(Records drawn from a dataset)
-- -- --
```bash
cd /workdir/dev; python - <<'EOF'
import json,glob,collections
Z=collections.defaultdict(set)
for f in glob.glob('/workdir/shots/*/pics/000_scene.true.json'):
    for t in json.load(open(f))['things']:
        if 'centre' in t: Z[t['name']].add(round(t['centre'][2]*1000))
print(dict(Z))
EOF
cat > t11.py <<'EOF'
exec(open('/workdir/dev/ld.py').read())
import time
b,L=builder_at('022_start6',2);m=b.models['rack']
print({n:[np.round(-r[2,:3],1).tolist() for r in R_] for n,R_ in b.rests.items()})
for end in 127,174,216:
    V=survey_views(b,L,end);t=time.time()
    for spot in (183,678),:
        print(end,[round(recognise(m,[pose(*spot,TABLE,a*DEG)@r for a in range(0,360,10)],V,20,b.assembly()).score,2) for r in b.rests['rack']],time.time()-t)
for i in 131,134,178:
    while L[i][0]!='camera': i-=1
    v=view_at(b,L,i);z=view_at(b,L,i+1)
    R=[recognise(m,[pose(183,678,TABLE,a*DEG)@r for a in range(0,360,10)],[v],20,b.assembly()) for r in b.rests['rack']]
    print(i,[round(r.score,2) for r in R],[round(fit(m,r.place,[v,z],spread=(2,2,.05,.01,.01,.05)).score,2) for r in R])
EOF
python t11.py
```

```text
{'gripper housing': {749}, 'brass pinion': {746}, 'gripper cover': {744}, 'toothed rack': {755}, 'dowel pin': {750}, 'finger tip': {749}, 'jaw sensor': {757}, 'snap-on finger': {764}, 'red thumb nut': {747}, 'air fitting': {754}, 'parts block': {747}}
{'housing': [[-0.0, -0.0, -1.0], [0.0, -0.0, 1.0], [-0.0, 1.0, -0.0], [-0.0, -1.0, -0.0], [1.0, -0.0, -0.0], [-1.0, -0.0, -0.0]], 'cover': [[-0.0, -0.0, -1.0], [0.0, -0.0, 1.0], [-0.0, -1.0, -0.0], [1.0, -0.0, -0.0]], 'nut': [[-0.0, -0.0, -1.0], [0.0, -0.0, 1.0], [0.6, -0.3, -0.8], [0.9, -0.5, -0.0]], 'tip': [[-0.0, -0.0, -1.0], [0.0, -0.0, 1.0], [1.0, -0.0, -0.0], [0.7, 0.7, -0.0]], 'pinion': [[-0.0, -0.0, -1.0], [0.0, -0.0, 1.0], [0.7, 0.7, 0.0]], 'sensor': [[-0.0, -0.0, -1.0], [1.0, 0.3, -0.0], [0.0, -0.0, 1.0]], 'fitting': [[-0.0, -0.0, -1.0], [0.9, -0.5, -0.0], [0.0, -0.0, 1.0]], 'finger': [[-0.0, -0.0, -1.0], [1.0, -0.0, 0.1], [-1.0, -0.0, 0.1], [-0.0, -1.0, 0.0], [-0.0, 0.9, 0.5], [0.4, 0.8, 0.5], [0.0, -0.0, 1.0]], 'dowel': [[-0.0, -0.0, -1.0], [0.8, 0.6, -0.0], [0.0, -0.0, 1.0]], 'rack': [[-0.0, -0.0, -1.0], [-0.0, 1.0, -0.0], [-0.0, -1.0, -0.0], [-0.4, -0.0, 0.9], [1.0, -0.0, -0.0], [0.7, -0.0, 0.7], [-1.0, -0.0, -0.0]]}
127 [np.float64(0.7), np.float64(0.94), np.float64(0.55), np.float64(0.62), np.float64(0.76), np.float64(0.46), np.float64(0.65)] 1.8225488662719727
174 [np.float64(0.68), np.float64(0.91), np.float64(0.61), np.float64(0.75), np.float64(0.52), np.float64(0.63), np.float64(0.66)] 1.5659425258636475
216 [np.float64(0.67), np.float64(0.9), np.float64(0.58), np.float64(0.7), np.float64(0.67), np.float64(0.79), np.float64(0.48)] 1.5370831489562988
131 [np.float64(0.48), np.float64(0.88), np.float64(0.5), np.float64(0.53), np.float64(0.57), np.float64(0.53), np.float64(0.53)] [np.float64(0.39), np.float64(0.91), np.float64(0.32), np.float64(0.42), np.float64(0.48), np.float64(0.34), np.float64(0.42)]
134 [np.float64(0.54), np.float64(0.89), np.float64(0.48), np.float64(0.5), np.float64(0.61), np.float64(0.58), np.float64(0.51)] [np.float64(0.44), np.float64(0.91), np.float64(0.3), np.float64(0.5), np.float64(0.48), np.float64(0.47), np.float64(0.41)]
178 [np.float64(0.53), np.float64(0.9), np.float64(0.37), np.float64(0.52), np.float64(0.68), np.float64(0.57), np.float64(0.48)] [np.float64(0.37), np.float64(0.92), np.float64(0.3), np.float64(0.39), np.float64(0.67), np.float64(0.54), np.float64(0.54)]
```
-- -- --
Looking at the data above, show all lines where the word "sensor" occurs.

{'gripper housing': {749}, 'brass pinion': {746}, 'gripper cover': {744}, 'toothed rack': {755}, 'dowel pin': {750}, 'finger tip': {749}, 'jaw sensor': {757}, 'snap-on finger': {764}, 'red thumb nut': {747}, 'air fitting': {754}, 'parts block': {747}}
{'housing': [[-0.0, -0.0, -1.0], [0.0, -0.0, 1.0], [-0.0, 1.0, -0.0], [-0.0, -1.0, -0.0], [1.0, -0.0, -0.0], [-1.0, -0.0, -0.0]], 'cover': [[-0.0, -0.0, -1.0], [0.0, -0.0, 1.0], [-0.0, -1.0, -0.0], [1.0, -0.0, -0.0]], 'nut': [[-0.0, -0.0, -1.0], [0.0, -0.0, 1.0], [0.6, -0.3, -0.8], [0.9, -0.5, -0.0]], 'tip': [[-0.0, -0.0, -1.0], [0.0, -0.0, 1.0], [1.0, -0.0, -0.0], [0.7, 0.7, -0.0]], 'pinion': [[-0.0, -0.0, -1.0], [0.0, -0.0, 1.0], [0.7, 0.7, 0.0]], 'sensor': [[-0.0, -0.0, -1.0], [1.0, 0.3, -0.0], [0.0, -0.0, 1.0]], 'fitting': [[-0.0, -0.0, -1.0], [0.9, -0.5, -0.0], [0.0, -0.0, 1.0]], 'finger': [[-0.0, -0.0, -1.0], [1.0, -0.0, 0.1], [-1.0, -0.0, 0.1], [-0.0, -1.0, 0.0], [-0.0, 0.9, 0.5], [0.4, 0.8, 0.5], [0.0, -0.0, 1.0]], 'dowel': [[-0.0, -0.0, -1.0], [0.8, 0.6, -0.0], [0.0, -0.0, 1.0]], 'rack': [[-0.0, -0.0, -1.0], [-0.0, 1.0, -0.0], [-0.0, -1.0, -0.0], [-0.4, -0.0, 0.9], [1.0, -0.0, -0.0], [0.7, -0.0, 0.7], [-1.0, -0.0, -0.0]]}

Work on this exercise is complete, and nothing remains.